The cost advantage of ZKP is not absolute, but depends on the specific application scenario.
Author: Kyle Liu, Investment Manager at Bing Ventures
Introduction: As zero-knowledge proof (ZKP) technology continues to evolve, there is growing interest in the relationship between its cost and performance. Implementing and maintaining ZKP systems requires significant computational resources and algorithmic optimization. These computations can lead to high costs, especially when handling large-scale data and complex operations. Therefore, the cost advantage of ZKPs is not absolute but depends heavily on specific application scenarios.
Against the backdrop of Aztec Connect's forced shutdown, we believe it’s necessary to re-evaluate the claimed cost advantages of ZKP technology. While ZKPs are promoted as highly private solutions, the temporary failure of Aztec Connect at least demonstrates that this technology currently faces substantial challenges in terms of cost.
If ZKP technology truly offered a cost advantage, why couldn't Aztec Connect achieve sustainability in operation? More intriguingly, Aztec has encouraged the community to fork, deploy, and operate new versions of Aztec Connect. This suggests the enormous resources required to independently run Aztec Connect, further deepening our skepticism about the cost-effectiveness of ZKPs. If the cost advantage of ZKPs were real, why would such massive community investment be needed to keep the project alive?
Therefore, we need to carefully reassess the purported cost advantages of ZKP technology. Perhaps the cost advantage of ZKPs is merely an overhyped illusion, while the reality may be far more complex. When pursuing cost efficiency, it's not enough to optimize just one aspect—we must comprehensively consider the balance between overall system performance and total cost. For example, reducing computational costs might increase communication overhead, or using more efficient algorithms could require more sophisticated hardware support. Hence, for any given project, a thorough cost-benefit analysis is essential, weighing various optimization strategies to find the optimal balance point.

The Broken Cost Myth
First, let's define the cost structure of ZKPs. Currently, definitions vary widely and lack standardization, including aspects like hardware cost, computation cost, verification cost, and storage cost. From our perspective, adhering to the native principles of ZKPs, this article focuses on two core components: communication cost and computational cost. Communication cost refers to the expense of exchanging information between the prover and verifier, while computational cost refers to the processing effort required by both parties. These two costs are central to ZKP competitiveness, as they directly impact the efficiency and security of proof generation and verification. If either cost is too high, the efficiency of proving and verifying drops, negatively affecting overall system performance.
Now turning to Aztec’s privacy architecture, we must recognize that Aztec’s rollup approach differs significantly from other ZK-based Layer 2 solutions. Unlike aggregating multiple transactions into a single proof, Aztec generates a separate proof for each individual transaction before bundling them.
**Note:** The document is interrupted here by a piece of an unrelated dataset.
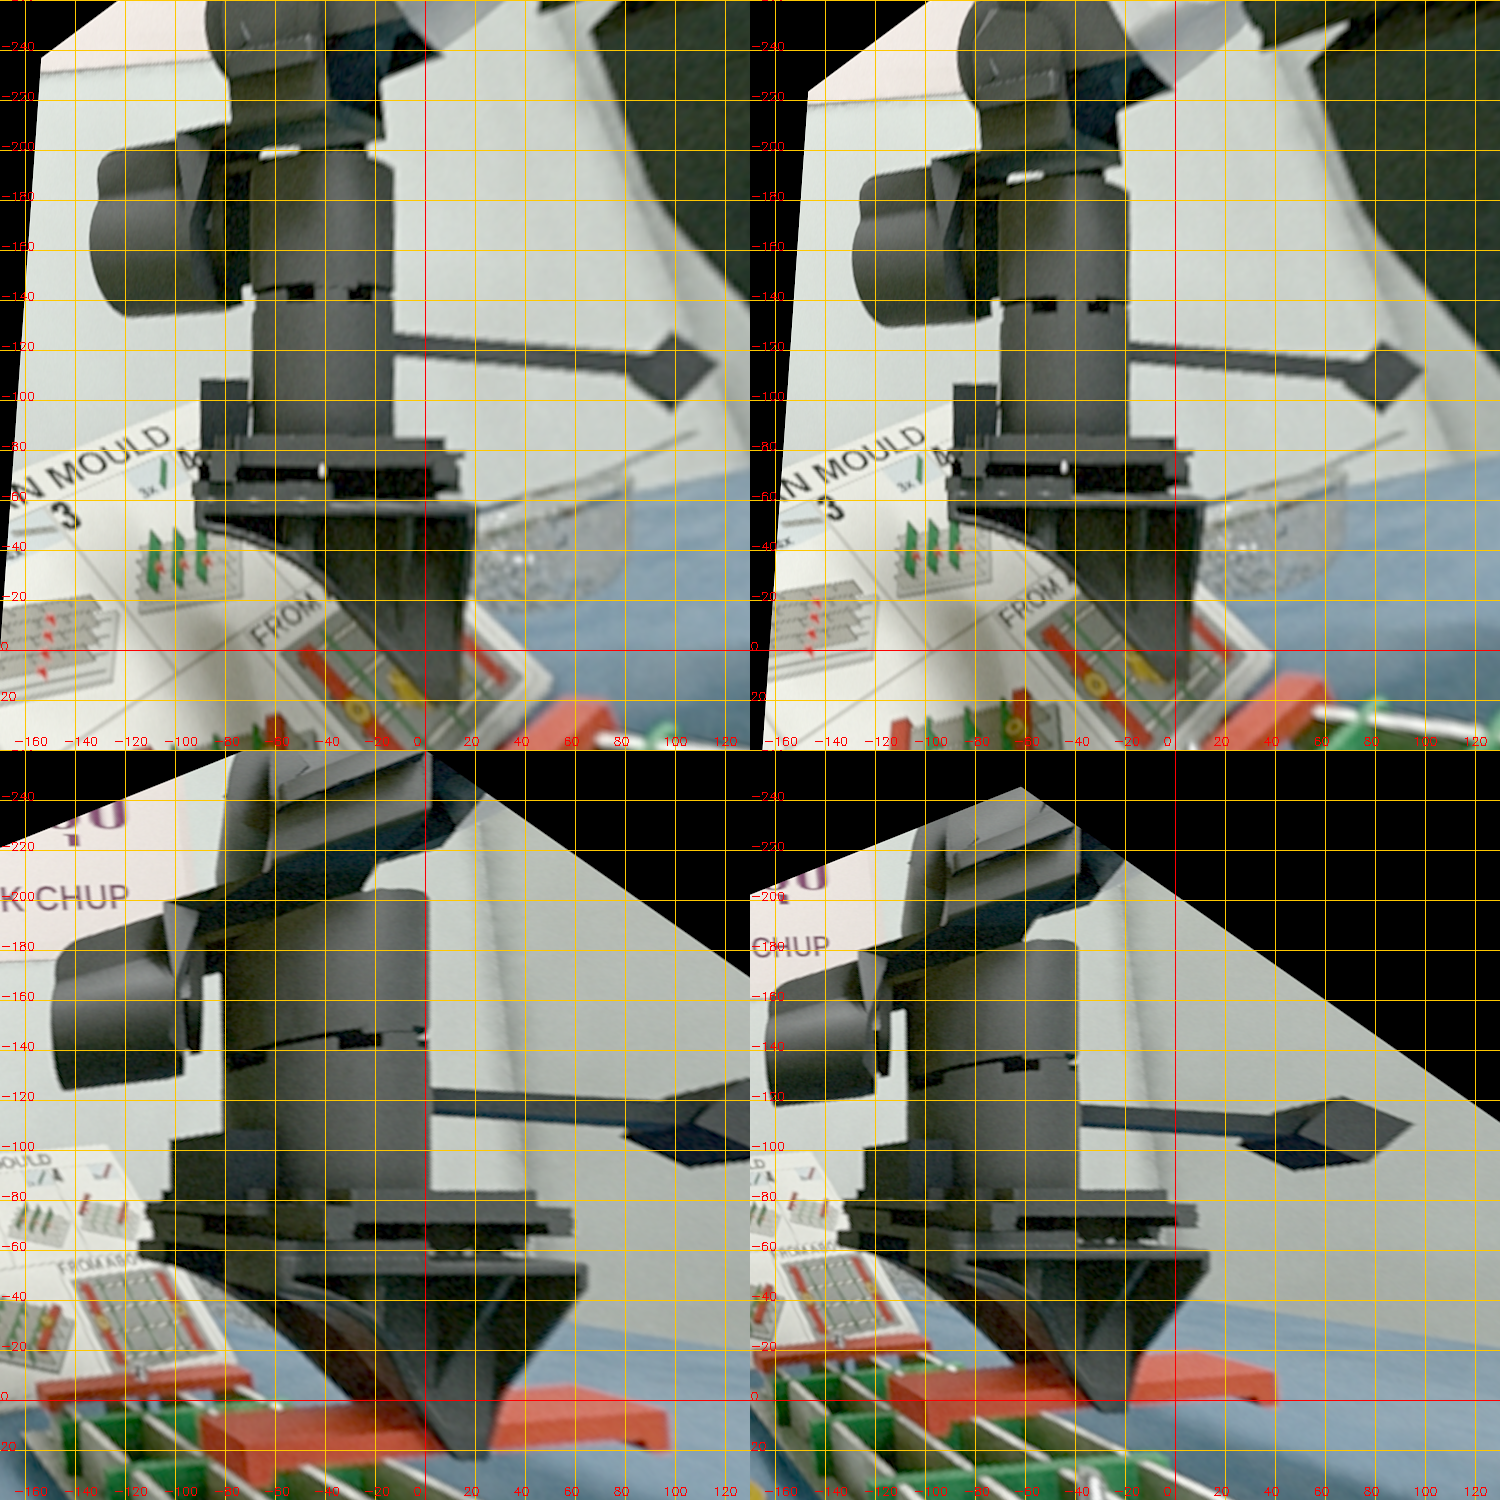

This method results in every transaction requiring its own independent proof, increasing both computational cost and gas fees—making Aztec’s gas fees higher than those of other rollup schemes.
Moreover, only the privacy proofs generated locally by users are truly non-leaking zero-knowledge proofs; internal and external rollup proofs built atop them aren’t necessarily zero-knowledge. This blurs the privacy advantage of ZKPs and further questions the feasibility of their cost benefits. The gateway design of Aztec Connect itself is relatively bulky, aggregating transactions onto Layer 1 and utilizing the Aztec Bridge Contract to manage fund pooling and DeFi function calls. However, this gateway model may only allow fee-sharing under certain types of transactions and imposes limitations on deployment flexibility for third-party projects.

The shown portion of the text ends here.